Aujourd'hui, nous diffusons une version amplifiée de ce Livre blanc, comportant 4 nouveaux chapitres présentant nos réflexions et propositions sur la culture, les langues endogènes, le territoire et la gouvernance régionale (chapitres marqués d'un *) :
1. Culture et citoyenneté en Wallonie
2. Implications politiques d'une approche globale de la culture en Wallonie (*)
3. Pourquoi et comment il faut régionaliser l'enseignement
4. Un nouveau paysage audiovisuel public : pour une télévision « de Wallonie et de Bruxelles » ; pour des radios wallonnes, bruxelloises et « de Wallonie et de Bruxelles »
5. Pour la promotion des langues endogènes de Wallonie (*)
6. Pour une régionalisation de l'accueil de l'enfance et des autres matières personnalisables
7. Le territoire wallon : un capital à gérer pour maîtriser le devenir wallon (*)

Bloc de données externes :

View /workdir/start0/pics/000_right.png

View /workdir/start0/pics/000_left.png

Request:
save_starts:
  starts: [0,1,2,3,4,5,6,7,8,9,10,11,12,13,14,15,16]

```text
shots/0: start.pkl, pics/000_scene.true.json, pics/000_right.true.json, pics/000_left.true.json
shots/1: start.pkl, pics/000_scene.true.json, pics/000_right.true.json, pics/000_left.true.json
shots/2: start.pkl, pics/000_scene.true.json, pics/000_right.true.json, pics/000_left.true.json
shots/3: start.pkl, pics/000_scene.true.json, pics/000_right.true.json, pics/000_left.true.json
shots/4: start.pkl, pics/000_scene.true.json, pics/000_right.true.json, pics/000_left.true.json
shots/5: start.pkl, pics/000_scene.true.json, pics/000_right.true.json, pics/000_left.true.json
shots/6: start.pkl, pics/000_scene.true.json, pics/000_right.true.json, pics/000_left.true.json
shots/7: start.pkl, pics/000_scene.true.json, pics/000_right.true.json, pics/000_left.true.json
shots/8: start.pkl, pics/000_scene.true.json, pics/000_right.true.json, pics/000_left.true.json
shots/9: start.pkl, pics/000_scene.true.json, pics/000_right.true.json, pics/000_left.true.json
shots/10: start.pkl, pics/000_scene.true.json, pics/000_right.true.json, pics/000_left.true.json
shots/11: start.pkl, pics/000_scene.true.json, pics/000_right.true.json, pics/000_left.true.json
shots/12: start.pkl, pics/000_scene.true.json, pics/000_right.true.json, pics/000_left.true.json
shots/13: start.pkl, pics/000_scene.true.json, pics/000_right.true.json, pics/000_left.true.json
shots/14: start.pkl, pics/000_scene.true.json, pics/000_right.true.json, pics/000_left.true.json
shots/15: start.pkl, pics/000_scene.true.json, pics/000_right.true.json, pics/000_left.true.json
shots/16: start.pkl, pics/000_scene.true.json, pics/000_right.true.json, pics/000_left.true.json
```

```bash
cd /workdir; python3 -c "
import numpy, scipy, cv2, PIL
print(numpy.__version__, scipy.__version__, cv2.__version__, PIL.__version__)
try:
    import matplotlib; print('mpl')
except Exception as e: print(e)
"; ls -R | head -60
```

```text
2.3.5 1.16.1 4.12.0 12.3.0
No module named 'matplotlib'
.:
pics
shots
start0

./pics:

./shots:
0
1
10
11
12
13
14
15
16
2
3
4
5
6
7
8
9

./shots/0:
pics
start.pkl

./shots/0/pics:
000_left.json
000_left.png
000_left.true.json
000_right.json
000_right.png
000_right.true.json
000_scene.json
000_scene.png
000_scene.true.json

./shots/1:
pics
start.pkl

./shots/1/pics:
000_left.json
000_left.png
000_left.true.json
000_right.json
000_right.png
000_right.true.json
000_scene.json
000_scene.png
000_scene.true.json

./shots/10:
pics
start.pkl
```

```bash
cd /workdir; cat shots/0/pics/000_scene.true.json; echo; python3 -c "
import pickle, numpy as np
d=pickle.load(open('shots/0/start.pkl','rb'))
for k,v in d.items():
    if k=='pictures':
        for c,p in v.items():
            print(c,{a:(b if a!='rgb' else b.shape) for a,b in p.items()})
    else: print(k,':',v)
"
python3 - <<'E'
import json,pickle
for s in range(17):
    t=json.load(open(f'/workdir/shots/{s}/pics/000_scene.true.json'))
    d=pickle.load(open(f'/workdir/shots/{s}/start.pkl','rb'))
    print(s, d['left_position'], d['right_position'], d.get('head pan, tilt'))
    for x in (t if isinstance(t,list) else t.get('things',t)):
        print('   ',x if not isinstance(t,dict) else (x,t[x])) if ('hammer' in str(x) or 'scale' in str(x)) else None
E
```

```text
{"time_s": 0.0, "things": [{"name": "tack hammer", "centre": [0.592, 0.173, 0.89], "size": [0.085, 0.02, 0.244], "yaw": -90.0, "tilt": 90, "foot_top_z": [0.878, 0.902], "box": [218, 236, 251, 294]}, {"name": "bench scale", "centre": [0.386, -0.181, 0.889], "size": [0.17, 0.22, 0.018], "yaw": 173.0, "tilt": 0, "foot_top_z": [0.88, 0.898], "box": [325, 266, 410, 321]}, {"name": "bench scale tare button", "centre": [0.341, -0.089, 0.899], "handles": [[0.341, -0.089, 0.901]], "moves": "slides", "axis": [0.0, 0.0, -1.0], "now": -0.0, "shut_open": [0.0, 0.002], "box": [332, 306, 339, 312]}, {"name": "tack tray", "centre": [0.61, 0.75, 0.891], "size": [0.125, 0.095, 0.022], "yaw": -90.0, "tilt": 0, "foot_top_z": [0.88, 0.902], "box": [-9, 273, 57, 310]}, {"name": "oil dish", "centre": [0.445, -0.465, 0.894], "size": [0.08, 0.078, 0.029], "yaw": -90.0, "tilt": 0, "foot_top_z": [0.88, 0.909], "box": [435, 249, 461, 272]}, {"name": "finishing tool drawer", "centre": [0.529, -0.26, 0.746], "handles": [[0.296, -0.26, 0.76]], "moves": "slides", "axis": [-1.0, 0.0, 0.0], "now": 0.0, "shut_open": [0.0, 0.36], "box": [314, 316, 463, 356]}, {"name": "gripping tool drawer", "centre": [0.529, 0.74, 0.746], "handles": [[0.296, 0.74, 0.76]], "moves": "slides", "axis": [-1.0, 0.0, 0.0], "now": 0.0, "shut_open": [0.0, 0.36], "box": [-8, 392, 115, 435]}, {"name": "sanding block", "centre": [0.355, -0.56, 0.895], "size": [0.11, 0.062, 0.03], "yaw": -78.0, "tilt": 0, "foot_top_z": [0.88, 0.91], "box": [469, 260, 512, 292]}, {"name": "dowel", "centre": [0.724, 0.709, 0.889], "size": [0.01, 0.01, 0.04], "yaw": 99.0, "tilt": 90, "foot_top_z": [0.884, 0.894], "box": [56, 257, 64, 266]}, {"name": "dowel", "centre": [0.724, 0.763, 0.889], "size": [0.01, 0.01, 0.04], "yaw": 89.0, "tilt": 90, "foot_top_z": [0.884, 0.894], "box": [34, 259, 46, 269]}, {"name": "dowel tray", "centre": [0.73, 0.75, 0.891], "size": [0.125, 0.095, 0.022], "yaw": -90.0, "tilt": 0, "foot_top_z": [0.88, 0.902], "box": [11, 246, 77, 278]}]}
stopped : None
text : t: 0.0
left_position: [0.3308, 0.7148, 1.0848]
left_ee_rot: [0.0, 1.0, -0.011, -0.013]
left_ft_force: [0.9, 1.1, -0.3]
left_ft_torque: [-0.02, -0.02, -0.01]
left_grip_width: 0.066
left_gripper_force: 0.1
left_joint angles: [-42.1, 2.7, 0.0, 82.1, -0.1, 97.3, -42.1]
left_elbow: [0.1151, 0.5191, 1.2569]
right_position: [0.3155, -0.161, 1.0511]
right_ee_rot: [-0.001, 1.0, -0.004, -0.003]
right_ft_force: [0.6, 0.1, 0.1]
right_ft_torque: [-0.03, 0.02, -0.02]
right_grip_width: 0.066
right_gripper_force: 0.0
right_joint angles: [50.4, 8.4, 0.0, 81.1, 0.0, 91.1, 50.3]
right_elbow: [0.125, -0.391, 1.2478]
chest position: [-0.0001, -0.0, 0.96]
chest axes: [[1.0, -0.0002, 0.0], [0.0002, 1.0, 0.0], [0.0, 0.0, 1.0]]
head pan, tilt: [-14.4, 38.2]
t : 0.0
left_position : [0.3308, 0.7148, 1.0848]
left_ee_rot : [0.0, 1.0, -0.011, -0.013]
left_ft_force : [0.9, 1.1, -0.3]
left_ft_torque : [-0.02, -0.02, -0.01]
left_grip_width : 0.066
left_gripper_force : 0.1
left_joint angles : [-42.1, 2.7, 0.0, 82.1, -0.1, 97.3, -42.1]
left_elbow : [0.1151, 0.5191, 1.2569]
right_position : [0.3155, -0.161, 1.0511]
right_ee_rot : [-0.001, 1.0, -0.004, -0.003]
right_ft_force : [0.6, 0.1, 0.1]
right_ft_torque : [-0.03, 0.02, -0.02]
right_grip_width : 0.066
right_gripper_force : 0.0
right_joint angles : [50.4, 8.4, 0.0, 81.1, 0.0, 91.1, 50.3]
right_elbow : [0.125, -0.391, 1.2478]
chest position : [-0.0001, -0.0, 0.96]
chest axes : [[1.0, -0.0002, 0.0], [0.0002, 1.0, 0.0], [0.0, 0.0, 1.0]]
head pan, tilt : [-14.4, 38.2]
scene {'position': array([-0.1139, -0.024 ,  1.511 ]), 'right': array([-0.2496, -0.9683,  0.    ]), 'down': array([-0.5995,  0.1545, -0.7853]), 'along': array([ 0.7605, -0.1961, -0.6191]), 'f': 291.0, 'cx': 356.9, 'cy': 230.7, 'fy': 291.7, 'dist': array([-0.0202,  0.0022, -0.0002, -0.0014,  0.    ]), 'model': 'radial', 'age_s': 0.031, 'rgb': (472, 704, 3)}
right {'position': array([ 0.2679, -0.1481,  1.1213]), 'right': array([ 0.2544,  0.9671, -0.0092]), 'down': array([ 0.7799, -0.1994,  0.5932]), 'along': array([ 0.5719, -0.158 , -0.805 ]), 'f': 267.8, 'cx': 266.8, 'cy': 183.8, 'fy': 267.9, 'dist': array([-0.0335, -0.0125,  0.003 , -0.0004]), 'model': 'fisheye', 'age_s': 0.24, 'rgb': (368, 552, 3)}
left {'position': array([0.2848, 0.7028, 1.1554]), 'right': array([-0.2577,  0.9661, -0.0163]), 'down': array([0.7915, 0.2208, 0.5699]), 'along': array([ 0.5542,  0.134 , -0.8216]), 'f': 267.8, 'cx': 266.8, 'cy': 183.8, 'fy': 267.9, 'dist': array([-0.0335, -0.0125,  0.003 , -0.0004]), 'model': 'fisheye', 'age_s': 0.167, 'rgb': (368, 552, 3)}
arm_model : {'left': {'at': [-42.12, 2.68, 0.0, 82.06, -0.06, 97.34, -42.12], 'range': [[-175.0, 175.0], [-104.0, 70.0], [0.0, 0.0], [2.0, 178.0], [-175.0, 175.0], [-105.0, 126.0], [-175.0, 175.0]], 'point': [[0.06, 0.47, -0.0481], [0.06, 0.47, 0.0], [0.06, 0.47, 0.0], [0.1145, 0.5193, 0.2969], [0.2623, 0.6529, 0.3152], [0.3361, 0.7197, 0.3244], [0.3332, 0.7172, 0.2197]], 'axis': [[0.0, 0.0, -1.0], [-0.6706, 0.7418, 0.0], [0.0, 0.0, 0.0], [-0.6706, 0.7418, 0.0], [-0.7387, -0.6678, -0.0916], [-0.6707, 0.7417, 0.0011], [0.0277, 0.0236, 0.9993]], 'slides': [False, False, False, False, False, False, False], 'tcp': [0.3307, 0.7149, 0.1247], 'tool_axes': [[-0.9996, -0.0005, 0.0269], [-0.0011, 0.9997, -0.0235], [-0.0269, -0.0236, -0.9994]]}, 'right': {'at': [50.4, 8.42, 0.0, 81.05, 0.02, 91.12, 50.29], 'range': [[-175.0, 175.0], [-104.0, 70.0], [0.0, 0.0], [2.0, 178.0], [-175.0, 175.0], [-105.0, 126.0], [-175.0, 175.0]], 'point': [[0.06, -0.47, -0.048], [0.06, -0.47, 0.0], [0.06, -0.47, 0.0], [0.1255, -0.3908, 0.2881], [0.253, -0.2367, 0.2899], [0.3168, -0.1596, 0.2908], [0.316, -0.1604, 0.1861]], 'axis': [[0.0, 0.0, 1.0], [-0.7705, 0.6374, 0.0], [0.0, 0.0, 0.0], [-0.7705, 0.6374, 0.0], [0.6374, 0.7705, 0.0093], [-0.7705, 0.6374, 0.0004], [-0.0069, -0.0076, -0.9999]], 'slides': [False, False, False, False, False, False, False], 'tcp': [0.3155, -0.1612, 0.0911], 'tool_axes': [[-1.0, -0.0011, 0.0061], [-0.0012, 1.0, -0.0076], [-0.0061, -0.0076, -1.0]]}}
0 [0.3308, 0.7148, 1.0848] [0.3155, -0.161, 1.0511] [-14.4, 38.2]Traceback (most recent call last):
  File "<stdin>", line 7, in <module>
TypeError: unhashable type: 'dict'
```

8. Trois propositions concrètes pour une amélioration du fonctionnement de la Région wallonne (*)
9. Promouvoir la Wallonie sur la scène européenne et mondiale
10. Conclusion
A un mois des élections régionales, à l'heure où des négociations institutionnelles se préparent, à l'heure où certaines forces politiques, affichées initialement « demanderesses de rien », semblent à présent se réfugier dans l'exutoire de réflexes fusionnels entre Communauté française et Régions, le présent Livre blanc pour la Wallonie en appelle à l'imagination de tous nos dirigeants et représentants : qu'ils soient conscients qu'il est de l'intérêt des Wallons comme des Bruxellois de se doter des instruments politiques et institutionnels qui garantiront leur avenir. Il est grand temps de laisser pour de bon derrière nous un État-Belgique où deux Communautés se font face, afin de permettre aux 3 Régions de s'épanouir, chacune avec son identité propre et des institutions efficaces et simplifiées, et ce, de manière durable, et en authentique bonne intelligence réciproque.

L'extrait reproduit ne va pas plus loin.